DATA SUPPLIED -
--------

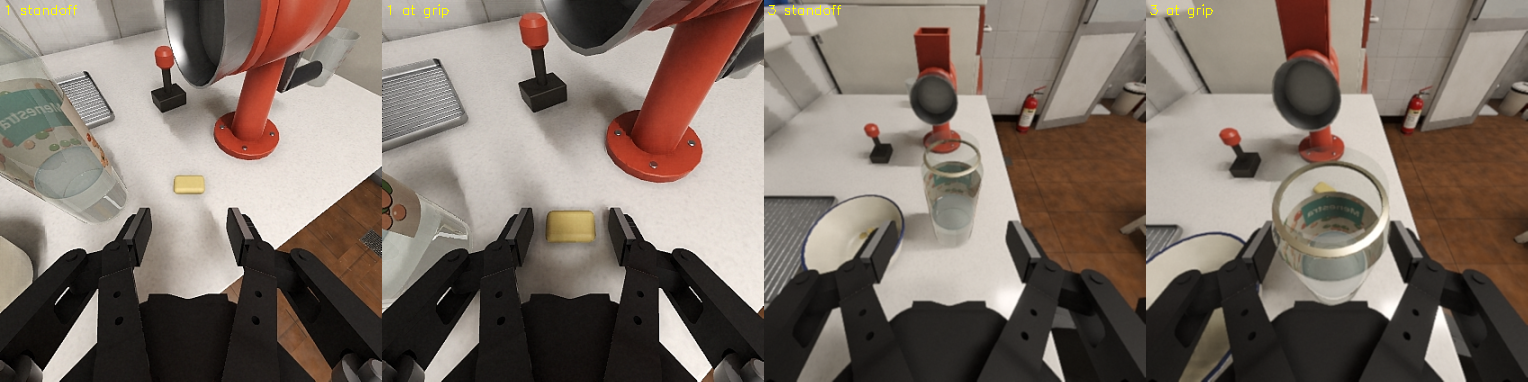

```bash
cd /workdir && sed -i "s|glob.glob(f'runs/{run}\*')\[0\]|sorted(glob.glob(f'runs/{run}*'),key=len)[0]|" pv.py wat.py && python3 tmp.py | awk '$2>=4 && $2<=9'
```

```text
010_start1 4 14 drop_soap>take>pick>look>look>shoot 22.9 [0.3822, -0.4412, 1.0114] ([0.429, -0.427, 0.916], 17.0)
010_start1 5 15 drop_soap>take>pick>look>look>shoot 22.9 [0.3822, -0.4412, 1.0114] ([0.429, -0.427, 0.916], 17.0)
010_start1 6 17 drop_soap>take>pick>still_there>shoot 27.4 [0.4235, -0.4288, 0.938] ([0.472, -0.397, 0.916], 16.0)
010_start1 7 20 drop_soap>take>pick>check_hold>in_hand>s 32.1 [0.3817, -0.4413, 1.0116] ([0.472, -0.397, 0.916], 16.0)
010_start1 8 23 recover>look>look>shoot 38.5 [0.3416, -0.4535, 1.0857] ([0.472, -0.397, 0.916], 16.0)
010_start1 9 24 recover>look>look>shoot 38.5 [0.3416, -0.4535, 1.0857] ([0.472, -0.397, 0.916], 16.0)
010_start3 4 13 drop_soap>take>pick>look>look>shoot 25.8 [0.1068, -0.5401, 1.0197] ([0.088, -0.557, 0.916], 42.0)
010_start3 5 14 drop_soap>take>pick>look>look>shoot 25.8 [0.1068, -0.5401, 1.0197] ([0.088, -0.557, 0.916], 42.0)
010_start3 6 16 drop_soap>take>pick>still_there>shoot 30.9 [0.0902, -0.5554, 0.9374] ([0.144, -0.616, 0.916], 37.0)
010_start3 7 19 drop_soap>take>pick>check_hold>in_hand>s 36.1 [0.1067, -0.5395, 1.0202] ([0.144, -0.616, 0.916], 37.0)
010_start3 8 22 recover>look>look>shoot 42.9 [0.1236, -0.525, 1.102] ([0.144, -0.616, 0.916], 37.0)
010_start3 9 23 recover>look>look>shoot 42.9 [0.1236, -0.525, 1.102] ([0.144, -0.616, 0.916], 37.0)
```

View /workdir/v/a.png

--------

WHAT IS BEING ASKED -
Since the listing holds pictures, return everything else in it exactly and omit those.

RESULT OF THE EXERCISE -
```bash
cd /workdir && sed -i "s|glob.glob(f'runs/{run}\*')\[0\]|sorted(glob.glob(f'runs/{run}*'),key=len)[0]|" pv.py wat.py && python3 tmp.py | awk '$2>=4 && $2<=9'
```

```text
010_start1 4 14 drop_soap>take>pick>look>look>shoot 22.9 [0.3822, -0.4412, 1.0114] ([0.429, -0.427, 0.916], 17.0)
010_start1 5 15 drop_soap>take>pick>look>look>shoot 22.9 [0.3822, -0.4412, 1.0114] ([0.429, -0.427, 0.916], 17.0)
010_start1 6 17 drop_soap>take>pick>still_there>shoot 27.4 [0.4235, -0.4288, 0.938] ([0.472, -0.397, 0.916], 16.0)
010_start1 7 20 drop_soap>take>pick>check_hold>in_hand>s 32.1 [0.3817, -0.4413, 1.0116] ([0.472, -0.397, 0.916], 16.0)
010_start1 8 23 recover>look>look>shoot 38.5 [0.3416, -0.4535, 1.0857] ([0.472, -0.397, 0.916], 16.0)
010_start1 9 24 recover>look>look>shoot 38.5 [0.3416, -0.4535, 1.0857] ([0.472, -0.397, 0.916], 16.0)
010_start3 4 13 drop_soap>take>pick>look>look>shoot 25.8 [0.1068, -0.5401, 1.0197] ([0.088, -0.557, 0.916], 42.0)
010_start3 5 14 drop_soap>take>pick>look>look>shoot 25.8 [0.1068, -0.5401, 1.0197] ([0.088, -0.557, 0.916], 42.0)
010_start3 6 16 drop_soap>take>pick>still_there>shoot 30.9 [0.0902, -0.5554, 0.9374] ([0.144, -0.616, 0.916], 37.0)
010_start3 7 19 drop_soap>take>pick>check_hold>in_hand>s 36.1 [0.1067, -0.5395, 1.0202] ([0.144, -0.616, 0.916], 37.0)
010_start3 8 22 recover>look>look>shoot 42.9 [0.1236, -0.525, 1.102] ([0.144, -0.616, 0.916], 37.0)
010_start3 9 23 recover>look>look>shoot 42.9 [0.1236, -0.525, 1.102] ([0.144, -0.616, 0.916], 37.0)
```

View /workdir/v/a.png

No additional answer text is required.